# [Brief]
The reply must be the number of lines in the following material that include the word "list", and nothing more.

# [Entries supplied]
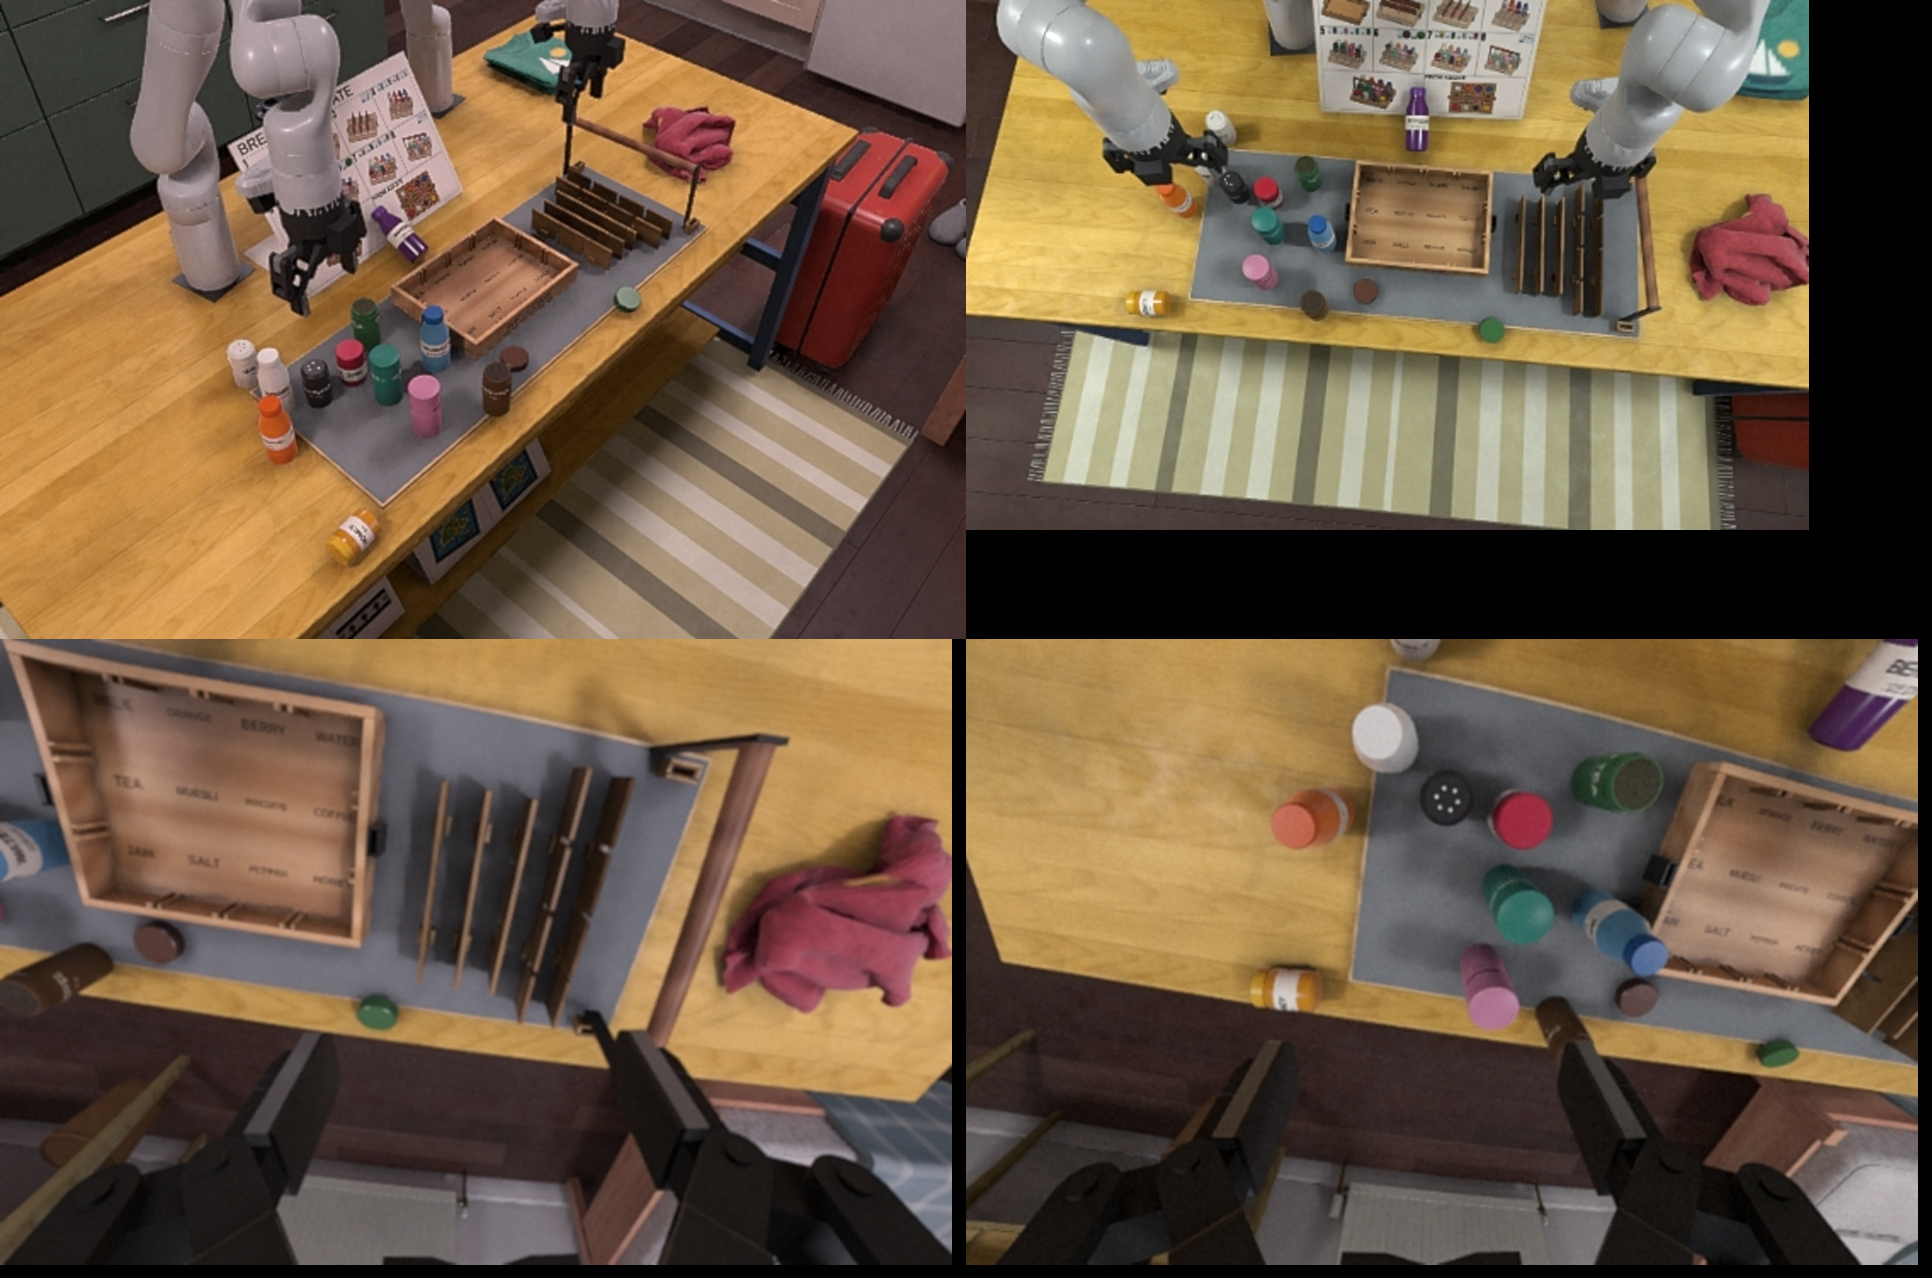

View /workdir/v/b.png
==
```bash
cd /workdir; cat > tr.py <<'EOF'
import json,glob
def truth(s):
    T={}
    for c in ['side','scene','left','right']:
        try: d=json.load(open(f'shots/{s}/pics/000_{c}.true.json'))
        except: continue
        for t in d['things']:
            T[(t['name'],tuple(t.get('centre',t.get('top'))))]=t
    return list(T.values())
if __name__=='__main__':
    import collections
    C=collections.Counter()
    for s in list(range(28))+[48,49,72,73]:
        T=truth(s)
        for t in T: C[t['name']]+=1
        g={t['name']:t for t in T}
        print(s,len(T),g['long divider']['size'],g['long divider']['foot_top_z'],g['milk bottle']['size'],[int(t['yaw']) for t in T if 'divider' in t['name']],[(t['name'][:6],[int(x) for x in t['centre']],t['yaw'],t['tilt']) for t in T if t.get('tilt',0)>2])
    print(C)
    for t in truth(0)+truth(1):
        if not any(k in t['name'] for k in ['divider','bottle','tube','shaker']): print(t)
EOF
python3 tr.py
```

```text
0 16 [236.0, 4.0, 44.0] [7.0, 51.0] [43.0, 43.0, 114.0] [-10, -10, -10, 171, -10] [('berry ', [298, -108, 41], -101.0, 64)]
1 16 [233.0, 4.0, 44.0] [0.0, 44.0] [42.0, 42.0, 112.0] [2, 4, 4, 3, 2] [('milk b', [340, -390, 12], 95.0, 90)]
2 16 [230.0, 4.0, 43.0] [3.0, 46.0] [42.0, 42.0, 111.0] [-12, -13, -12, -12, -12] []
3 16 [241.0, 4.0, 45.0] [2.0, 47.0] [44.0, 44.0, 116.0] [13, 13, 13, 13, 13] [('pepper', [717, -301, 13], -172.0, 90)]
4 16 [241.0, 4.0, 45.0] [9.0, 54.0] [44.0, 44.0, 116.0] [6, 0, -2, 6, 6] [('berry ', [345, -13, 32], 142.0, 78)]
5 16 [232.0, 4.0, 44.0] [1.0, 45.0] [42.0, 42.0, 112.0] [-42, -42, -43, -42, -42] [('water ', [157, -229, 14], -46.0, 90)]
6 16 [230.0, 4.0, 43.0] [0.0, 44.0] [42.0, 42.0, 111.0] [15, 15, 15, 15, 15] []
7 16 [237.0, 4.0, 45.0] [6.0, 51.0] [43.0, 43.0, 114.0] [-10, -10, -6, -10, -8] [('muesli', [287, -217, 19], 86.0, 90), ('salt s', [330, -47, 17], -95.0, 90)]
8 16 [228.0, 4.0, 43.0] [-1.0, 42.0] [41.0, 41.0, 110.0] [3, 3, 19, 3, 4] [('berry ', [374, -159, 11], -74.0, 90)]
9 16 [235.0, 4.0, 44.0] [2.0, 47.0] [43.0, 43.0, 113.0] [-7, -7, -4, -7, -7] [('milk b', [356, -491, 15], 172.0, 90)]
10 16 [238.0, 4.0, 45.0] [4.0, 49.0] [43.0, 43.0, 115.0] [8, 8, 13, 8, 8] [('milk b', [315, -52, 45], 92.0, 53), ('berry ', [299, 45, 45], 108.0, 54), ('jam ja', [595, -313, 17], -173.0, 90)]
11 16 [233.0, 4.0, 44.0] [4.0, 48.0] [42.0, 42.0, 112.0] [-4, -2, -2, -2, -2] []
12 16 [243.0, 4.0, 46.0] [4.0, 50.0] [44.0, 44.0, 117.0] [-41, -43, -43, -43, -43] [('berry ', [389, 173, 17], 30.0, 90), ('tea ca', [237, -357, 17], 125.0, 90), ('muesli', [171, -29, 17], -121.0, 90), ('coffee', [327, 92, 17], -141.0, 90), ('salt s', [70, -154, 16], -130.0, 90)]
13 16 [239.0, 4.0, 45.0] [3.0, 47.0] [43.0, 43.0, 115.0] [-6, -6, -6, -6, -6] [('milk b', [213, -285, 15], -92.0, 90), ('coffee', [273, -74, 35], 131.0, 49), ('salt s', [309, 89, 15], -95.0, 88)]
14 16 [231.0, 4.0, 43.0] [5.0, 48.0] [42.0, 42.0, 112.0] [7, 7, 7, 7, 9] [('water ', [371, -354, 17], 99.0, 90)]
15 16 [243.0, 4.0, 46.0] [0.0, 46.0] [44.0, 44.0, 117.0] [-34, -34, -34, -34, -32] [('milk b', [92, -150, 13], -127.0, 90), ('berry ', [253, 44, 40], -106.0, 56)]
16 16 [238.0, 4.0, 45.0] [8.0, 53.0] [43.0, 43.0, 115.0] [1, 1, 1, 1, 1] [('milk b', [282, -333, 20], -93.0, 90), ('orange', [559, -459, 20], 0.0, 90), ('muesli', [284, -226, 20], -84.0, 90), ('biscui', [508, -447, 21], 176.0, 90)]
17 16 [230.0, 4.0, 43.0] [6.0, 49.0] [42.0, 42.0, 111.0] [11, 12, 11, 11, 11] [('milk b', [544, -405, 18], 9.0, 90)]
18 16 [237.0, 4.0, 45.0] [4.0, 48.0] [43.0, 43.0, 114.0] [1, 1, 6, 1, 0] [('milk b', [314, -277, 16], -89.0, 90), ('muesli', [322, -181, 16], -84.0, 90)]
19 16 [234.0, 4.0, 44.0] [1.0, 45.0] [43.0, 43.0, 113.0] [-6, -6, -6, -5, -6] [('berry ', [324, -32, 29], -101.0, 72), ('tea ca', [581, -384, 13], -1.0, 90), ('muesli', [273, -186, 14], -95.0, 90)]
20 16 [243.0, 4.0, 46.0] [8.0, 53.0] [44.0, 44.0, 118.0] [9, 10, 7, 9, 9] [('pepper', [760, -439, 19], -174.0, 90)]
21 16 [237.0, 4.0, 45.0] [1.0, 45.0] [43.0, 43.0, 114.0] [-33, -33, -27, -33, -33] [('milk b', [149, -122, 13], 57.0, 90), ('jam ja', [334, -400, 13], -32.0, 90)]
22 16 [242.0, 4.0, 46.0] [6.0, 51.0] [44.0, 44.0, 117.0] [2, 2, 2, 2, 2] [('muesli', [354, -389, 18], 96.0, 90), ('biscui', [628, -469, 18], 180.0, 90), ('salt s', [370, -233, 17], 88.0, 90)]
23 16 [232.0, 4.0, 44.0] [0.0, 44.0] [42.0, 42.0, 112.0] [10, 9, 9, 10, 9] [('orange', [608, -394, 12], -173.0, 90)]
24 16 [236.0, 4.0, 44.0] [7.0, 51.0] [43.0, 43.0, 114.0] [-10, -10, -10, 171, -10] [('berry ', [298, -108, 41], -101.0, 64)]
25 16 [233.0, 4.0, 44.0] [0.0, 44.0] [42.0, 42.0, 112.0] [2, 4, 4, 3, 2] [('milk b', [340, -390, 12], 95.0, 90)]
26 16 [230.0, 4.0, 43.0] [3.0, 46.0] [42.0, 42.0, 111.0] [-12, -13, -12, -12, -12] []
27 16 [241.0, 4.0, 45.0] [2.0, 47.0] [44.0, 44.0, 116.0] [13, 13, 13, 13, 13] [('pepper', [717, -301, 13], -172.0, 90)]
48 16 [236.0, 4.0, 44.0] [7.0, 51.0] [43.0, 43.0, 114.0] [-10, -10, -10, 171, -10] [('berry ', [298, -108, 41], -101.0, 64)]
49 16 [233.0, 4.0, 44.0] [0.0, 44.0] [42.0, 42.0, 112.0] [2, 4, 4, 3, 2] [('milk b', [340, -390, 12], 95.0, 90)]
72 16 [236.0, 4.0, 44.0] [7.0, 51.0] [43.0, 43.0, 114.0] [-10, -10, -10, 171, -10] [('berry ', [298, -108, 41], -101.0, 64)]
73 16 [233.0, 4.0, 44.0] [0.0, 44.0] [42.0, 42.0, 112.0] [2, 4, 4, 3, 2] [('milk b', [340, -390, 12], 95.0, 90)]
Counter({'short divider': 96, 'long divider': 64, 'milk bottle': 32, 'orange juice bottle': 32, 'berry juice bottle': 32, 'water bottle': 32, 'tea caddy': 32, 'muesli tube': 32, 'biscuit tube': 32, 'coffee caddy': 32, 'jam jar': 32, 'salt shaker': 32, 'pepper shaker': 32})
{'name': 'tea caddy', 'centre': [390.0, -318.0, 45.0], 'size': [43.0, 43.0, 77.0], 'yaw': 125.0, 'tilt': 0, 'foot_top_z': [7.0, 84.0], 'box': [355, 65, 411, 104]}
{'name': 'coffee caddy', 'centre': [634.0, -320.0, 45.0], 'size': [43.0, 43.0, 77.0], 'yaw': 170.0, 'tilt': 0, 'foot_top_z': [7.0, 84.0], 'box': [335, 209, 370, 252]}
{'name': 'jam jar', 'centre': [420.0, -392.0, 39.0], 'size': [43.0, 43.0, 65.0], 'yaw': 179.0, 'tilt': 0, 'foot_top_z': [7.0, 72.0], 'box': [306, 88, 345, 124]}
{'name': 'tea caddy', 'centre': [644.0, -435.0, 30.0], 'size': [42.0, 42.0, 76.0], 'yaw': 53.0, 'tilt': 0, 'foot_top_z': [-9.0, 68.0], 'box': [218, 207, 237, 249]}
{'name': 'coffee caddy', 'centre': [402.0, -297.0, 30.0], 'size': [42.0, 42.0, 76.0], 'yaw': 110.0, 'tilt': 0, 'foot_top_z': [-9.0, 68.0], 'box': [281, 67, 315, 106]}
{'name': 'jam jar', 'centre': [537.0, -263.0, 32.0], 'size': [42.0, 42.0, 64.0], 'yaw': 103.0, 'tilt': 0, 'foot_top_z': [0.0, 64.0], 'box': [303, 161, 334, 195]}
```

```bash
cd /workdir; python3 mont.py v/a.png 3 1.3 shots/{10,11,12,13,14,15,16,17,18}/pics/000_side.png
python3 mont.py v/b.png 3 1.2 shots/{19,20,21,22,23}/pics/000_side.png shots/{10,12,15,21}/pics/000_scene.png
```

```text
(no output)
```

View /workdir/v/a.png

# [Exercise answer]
2